The transverse profiles of Fig. 18 show that the maximum depths of the finish-end depressions in the AMMT sample were very similar, but very different in the CBM sample. The wider laser beam used for the AMMT tracks appears to be responsible for this observation; but since the transverse profiles were taken at the location of the maximum depth of the finish-end depression, their position with respect to the center of the laser at shut-off may vary considerably. For example, Fig. 17 shows the location of the maximum depth is much closer to the tip of the finish end for the AMMT Case C track than it is for the other two AMMT tracks. Also, that the CBM Case A track was profiled the furthest from the finish-end tip. Therefore, it is concluded that additional detailed analysis of the finish ends would be required to support any modeling effort addressing the morphology of these features.

Summary and Conclusions

The objective of this study was to create autogenous laser melt pool tracks in IN625 samples using two different types of LPBF machines with similar laser power and speed settings; and then, to thoroughly quantify the morphology of the tracks created in such a manner that the data can be used for the development and benchmarking of models, and simulations, of the LBPF process. This has been accomplished. This study found that the morphology created by steady-state melt pool propagation tends to vary stochastically about a mean position or shape. When a characteristic of this shape was quantified, it was found that it could be represented by a normal distribution with distribution parameters that depend on the build conditions used to create the tracks (e.g., Fig. 7 and Table 5).
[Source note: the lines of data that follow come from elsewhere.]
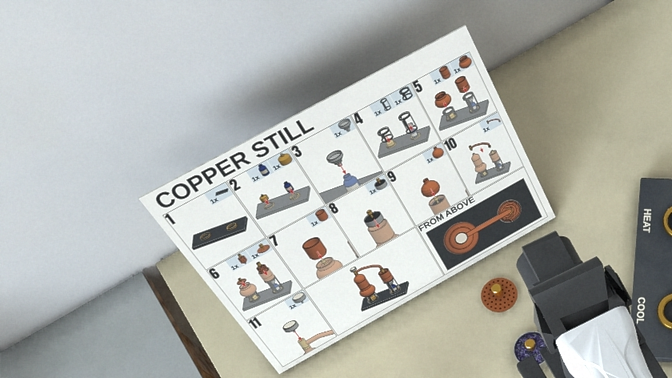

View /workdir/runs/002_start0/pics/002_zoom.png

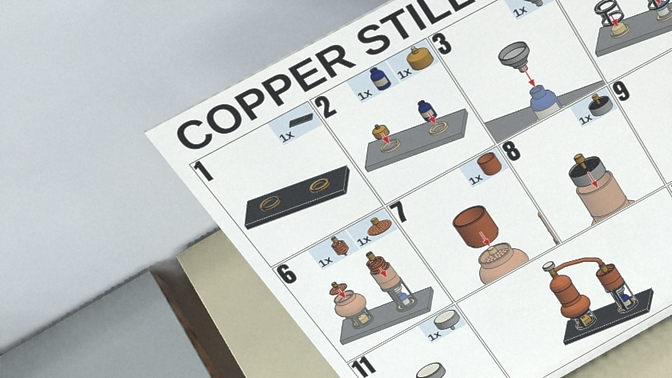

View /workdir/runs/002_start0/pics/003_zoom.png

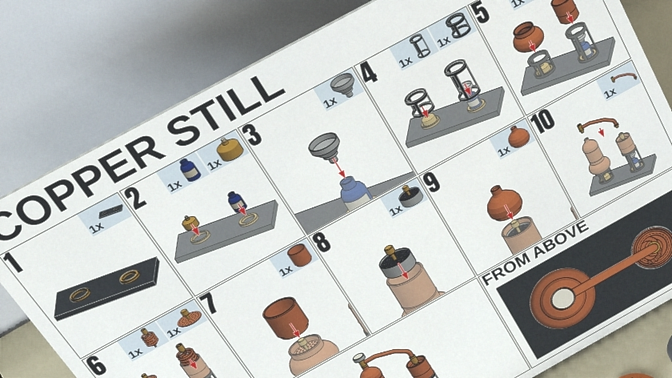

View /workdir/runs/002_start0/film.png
The start and finish ends of the tracks were indicative of the laser-alloy interactions, but at this time it is unclear how much back-filling, flow, and solidification has altered their appearance, and how to best interpret these features. In addition to providing benchmark data for modeling of melt pool behavior, the examination of single autogenous laser tracks, and overlapping autogenous tracks, could be a relatively simple, rapid, and inexpensive means of evaluating the amenability of an alloy to the high thermal gradients, solidification rates, and stresses inherent in additive manufacturing.